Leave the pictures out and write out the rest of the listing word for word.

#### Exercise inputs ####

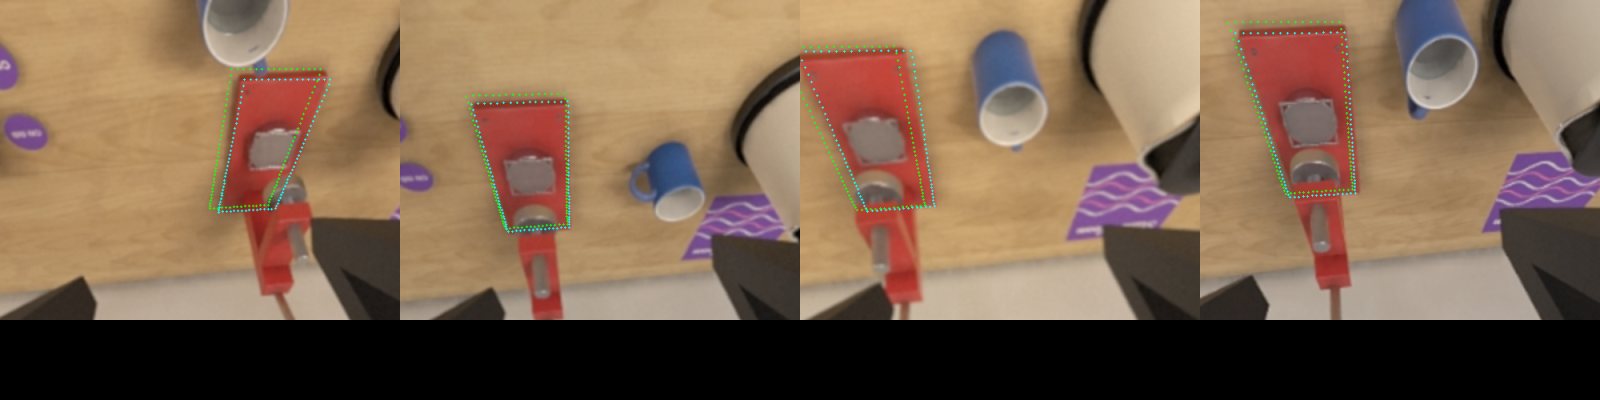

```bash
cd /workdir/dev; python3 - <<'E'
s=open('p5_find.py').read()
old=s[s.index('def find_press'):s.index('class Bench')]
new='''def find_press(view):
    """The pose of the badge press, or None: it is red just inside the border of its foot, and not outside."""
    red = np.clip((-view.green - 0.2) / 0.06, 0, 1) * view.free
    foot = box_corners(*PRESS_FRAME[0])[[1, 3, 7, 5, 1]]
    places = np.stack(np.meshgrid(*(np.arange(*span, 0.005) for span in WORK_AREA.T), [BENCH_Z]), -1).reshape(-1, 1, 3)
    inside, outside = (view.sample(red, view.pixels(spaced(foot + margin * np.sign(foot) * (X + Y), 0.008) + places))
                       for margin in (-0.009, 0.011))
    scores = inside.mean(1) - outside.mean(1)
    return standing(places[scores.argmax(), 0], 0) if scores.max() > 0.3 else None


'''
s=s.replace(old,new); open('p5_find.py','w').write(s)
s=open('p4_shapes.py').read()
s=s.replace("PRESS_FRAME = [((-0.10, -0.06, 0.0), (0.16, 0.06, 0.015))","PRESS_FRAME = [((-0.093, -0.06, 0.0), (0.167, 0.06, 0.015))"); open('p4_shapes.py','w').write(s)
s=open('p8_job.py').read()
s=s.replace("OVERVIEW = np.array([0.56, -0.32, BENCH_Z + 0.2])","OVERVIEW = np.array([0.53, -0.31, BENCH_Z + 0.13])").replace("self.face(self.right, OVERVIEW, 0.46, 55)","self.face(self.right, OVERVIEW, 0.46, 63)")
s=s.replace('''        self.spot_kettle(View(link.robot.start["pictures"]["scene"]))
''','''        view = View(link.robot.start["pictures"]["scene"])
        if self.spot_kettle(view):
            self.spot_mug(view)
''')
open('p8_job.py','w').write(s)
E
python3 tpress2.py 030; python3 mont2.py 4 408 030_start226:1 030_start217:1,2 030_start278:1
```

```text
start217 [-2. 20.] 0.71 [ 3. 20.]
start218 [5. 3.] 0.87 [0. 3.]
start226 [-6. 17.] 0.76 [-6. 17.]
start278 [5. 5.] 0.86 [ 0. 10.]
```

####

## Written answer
```bash
cd /workdir/dev; python3 - <<'E'
s=open('p5_find.py').read()
old=s[s.index('def find_press'):s.index('class Bench')]
new='''def find_press(view):
    """The pose of the badge press, or None: it is red just inside the border of its foot, and not outside."""
    red = np.clip((-view.green - 0.2) / 0.06, 0, 1) * view.free
    foot = box_corners(*PRESS_FRAME[0])[[1, 3, 7, 5, 1]]
    places = np.stack(np.meshgrid(*(np.arange(*span, 0.005) for span in WORK_AREA.T), [BENCH_Z]), -1).reshape(-1, 1, 3)
    inside, outside = (view.sample(red, view.pixels(spaced(foot + margin * np.sign(foot) * (X + Y), 0.008) + places))
                       for margin in (-0.009, 0.011))
    scores = inside.mean(1) - outside.mean(1)
    return standing(places[scores.argmax(), 0], 0) if scores.max() > 0.3 else None


'''
s=s.replace(old,new); open('p5_find.py','w').write(s)
s=open('p4_shapes.py').read()
s=s.replace("PRESS_FRAME = [((-0.10, -0.06, 0.0), (0.16, 0.06, 0.015))","PRESS_FRAME = [((-0.093, -0.06, 0.0), (0.167, 0.06, 0.015))"); open('p4_shapes.py','w').write(s)
s=open('p8_job.py').read()
s=s.replace("OVERVIEW = np.array([0.56, -0.32, BENCH_Z + 0.2])","OVERVIEW = np.array([0.53, -0.31, BENCH_Z + 0.13])").replace("self.face(self.right, OVERVIEW, 0.46, 55)","self.face(self.right, OVERVIEW, 0.46, 63)")
s=s.replace('''        self.spot_kettle(View(link.robot.start["pictures"]["scene"]))
''','''        view = View(link.robot.start["pictures"]["scene"])
        if self.spot_kettle(view):
            self.spot_mug(view)
''')
open('p8_job.py','w').write(s)
E
python3 tpress2.py 030; python3 mont2.py 4 408 030_start226:1 030_start217:1,2 030_start278:1
```

```text
start217 [-2. 20.] 0.71 [ 3. 20.]
start218 [5. 3.] 0.87 [0. 3.]
start226 [-6. 17.] 0.76 [-6. 17.]
start278 [5. 5.] 0.86 [ 0. 10.]
```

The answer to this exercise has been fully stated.